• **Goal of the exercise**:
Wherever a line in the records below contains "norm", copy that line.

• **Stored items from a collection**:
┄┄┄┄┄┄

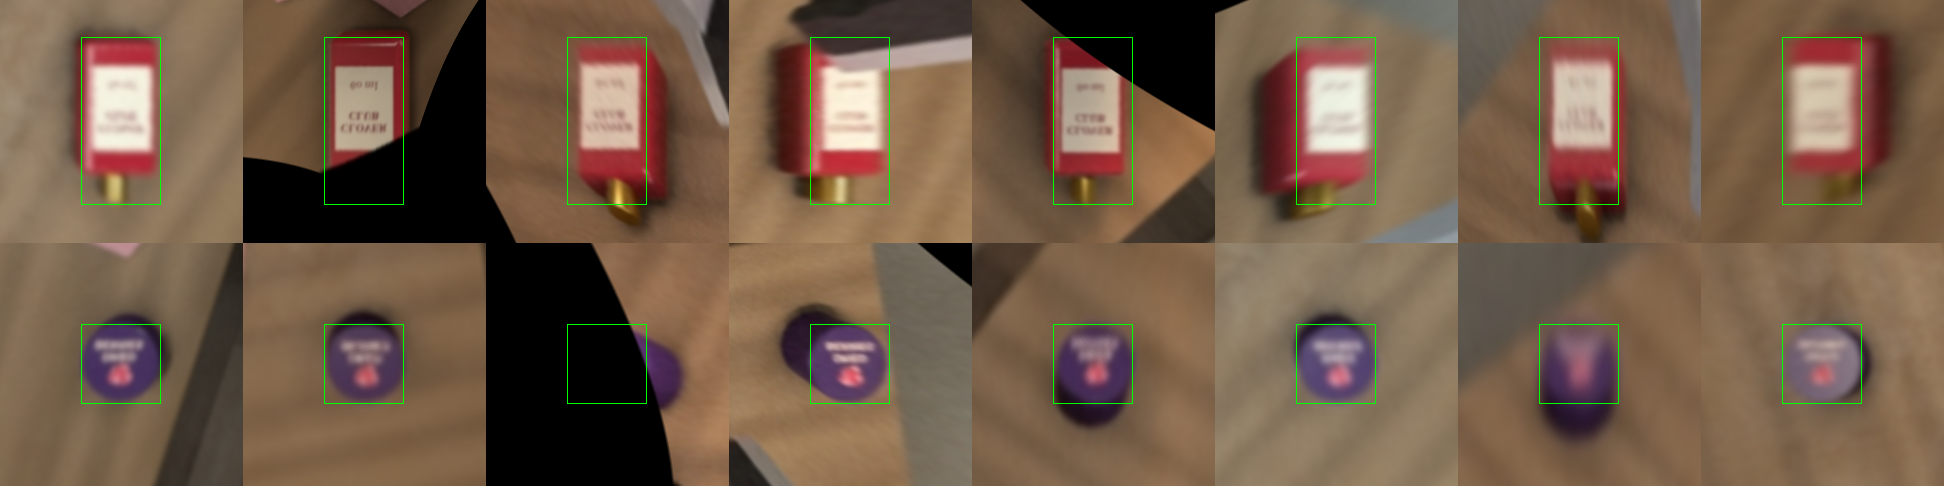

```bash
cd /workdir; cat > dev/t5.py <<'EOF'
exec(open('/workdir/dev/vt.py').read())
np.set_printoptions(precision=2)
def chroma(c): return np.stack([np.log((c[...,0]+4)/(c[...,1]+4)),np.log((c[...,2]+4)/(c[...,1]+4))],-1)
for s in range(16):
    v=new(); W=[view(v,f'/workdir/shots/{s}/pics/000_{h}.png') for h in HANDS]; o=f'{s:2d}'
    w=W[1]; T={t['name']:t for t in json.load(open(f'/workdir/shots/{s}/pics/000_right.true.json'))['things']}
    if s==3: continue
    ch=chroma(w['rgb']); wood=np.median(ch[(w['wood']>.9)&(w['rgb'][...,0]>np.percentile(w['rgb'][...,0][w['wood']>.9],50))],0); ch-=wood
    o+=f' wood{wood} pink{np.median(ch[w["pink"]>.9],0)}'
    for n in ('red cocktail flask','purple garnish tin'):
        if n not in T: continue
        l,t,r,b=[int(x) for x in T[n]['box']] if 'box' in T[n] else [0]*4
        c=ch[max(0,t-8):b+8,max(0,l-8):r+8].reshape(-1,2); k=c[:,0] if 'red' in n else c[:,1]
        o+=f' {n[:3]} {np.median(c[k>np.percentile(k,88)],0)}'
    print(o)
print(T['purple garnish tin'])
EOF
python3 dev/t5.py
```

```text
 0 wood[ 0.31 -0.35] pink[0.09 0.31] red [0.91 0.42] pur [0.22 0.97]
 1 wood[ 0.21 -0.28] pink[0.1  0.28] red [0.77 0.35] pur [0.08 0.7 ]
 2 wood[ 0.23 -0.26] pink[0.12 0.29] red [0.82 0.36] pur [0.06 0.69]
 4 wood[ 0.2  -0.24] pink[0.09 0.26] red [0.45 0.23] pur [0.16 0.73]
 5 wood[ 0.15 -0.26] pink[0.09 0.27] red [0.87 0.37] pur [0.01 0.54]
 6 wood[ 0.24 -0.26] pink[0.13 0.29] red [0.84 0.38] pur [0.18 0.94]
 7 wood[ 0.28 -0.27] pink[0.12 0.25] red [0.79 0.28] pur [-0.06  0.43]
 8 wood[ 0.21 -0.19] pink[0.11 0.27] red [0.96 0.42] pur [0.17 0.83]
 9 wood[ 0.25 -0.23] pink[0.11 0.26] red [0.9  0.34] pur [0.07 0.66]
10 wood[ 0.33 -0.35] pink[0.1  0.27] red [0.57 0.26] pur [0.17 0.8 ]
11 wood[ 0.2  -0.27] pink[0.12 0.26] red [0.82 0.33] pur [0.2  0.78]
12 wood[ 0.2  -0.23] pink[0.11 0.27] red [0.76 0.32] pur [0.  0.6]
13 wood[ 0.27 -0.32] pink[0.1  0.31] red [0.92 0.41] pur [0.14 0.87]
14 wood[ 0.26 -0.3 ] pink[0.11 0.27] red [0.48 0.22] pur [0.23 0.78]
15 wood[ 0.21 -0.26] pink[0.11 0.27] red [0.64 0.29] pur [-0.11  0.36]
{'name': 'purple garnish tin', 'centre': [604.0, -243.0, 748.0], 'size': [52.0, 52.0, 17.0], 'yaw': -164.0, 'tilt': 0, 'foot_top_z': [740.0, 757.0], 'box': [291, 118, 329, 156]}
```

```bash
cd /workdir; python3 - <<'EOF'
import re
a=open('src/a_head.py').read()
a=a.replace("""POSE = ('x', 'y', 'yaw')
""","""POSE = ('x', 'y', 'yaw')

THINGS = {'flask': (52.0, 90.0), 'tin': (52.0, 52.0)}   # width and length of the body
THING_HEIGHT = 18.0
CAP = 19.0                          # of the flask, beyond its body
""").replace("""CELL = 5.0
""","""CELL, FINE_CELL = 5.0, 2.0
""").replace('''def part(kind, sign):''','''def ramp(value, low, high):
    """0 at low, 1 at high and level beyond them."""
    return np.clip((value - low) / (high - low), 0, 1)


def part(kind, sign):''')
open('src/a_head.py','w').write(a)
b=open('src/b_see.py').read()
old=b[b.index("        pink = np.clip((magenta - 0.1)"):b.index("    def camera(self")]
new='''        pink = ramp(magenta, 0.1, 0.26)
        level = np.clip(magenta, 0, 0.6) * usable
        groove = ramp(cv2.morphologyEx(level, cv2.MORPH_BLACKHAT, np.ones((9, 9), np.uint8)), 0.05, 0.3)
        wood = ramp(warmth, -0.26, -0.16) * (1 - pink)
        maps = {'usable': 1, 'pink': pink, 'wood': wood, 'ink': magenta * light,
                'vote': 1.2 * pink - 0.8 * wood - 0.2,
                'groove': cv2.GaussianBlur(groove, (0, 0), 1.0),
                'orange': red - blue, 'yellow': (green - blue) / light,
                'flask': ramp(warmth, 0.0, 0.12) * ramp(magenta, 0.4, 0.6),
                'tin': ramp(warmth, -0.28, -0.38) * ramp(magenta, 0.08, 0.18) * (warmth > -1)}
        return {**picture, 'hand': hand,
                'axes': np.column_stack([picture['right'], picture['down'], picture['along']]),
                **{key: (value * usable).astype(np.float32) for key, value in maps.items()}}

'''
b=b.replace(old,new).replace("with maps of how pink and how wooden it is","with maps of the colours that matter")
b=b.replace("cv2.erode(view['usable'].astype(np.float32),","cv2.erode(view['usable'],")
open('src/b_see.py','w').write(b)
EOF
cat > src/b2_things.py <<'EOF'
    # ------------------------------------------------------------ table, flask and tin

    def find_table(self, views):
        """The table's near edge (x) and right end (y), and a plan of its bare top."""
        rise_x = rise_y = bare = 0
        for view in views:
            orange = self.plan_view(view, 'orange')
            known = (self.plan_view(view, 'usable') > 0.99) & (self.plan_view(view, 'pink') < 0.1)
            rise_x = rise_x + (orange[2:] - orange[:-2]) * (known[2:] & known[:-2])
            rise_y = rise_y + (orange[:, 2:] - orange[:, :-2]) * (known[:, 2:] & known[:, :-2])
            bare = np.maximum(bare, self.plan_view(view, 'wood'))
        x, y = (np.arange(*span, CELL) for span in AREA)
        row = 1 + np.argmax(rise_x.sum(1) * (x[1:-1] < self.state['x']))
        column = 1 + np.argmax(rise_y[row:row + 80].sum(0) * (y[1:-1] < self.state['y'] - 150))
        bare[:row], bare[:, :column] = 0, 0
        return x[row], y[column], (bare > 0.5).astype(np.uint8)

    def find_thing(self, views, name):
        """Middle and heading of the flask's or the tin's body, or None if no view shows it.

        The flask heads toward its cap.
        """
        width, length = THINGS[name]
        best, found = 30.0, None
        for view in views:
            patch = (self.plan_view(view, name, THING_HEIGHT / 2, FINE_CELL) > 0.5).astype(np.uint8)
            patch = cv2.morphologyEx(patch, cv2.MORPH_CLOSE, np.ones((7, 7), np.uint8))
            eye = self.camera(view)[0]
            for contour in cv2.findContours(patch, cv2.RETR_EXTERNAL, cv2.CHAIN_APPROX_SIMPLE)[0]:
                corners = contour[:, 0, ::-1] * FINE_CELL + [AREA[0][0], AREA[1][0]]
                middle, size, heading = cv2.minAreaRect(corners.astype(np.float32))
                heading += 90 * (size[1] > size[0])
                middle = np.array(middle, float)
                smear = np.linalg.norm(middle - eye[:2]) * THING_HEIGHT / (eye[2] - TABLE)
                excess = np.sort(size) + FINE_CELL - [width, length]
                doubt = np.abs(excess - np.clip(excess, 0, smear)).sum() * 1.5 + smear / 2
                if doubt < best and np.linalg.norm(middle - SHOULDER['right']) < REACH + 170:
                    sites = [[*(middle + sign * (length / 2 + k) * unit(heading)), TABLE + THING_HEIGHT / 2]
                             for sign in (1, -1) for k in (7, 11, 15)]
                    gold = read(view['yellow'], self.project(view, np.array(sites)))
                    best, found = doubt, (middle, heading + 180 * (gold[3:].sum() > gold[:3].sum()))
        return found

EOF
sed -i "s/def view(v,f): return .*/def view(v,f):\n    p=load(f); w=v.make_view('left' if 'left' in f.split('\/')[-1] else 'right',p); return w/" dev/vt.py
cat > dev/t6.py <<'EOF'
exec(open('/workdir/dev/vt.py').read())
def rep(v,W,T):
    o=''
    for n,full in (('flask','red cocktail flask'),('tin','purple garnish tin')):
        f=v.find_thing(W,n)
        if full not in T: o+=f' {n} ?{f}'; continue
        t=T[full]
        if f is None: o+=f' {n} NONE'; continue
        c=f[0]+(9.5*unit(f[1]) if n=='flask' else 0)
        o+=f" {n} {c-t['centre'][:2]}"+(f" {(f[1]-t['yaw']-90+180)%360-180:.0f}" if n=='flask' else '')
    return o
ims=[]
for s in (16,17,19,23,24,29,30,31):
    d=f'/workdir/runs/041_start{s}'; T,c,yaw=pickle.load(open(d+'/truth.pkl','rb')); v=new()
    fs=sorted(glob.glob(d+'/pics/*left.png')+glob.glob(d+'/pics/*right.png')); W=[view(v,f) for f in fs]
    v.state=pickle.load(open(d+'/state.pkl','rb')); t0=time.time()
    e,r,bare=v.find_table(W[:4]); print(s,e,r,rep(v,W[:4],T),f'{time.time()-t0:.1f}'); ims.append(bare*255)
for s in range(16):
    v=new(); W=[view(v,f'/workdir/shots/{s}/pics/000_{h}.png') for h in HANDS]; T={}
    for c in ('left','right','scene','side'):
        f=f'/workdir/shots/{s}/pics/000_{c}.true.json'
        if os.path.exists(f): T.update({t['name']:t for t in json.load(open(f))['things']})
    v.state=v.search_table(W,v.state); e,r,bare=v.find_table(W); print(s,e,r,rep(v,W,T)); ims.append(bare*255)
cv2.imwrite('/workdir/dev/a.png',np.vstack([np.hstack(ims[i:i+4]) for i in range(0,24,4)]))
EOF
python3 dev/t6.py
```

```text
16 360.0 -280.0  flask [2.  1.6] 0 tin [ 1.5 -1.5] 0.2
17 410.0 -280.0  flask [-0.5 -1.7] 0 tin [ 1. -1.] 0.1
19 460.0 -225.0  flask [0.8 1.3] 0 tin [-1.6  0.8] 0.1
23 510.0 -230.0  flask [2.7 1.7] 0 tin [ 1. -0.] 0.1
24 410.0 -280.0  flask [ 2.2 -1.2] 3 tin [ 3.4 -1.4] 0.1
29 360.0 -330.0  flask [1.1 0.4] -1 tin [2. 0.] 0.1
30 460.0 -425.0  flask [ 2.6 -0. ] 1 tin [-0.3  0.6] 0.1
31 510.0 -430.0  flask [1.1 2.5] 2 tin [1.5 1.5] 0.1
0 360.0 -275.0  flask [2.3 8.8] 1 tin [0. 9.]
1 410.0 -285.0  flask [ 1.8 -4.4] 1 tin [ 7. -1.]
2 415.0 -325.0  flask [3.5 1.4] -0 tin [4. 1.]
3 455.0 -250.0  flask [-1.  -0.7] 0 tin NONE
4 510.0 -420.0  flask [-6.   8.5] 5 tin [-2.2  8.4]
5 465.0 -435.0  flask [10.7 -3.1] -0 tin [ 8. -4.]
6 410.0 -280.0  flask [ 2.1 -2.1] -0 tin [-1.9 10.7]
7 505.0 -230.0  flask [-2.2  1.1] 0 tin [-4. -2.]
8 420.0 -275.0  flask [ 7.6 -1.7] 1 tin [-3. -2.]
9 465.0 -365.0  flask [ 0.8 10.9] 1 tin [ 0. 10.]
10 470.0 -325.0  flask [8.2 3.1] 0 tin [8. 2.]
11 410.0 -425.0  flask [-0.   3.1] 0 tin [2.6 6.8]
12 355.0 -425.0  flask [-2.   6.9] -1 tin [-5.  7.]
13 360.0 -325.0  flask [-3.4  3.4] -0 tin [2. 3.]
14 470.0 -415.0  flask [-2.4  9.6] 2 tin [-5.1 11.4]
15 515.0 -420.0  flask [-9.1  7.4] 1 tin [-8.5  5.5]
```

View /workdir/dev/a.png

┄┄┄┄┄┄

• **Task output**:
                smear = np.linalg.norm(middle - eye[:2]) * THING_HEIGHT / (eye[2] - TABLE)
                if doubt < best and np.linalg.norm(middle - SHOULDER['right']) < REACH + 170:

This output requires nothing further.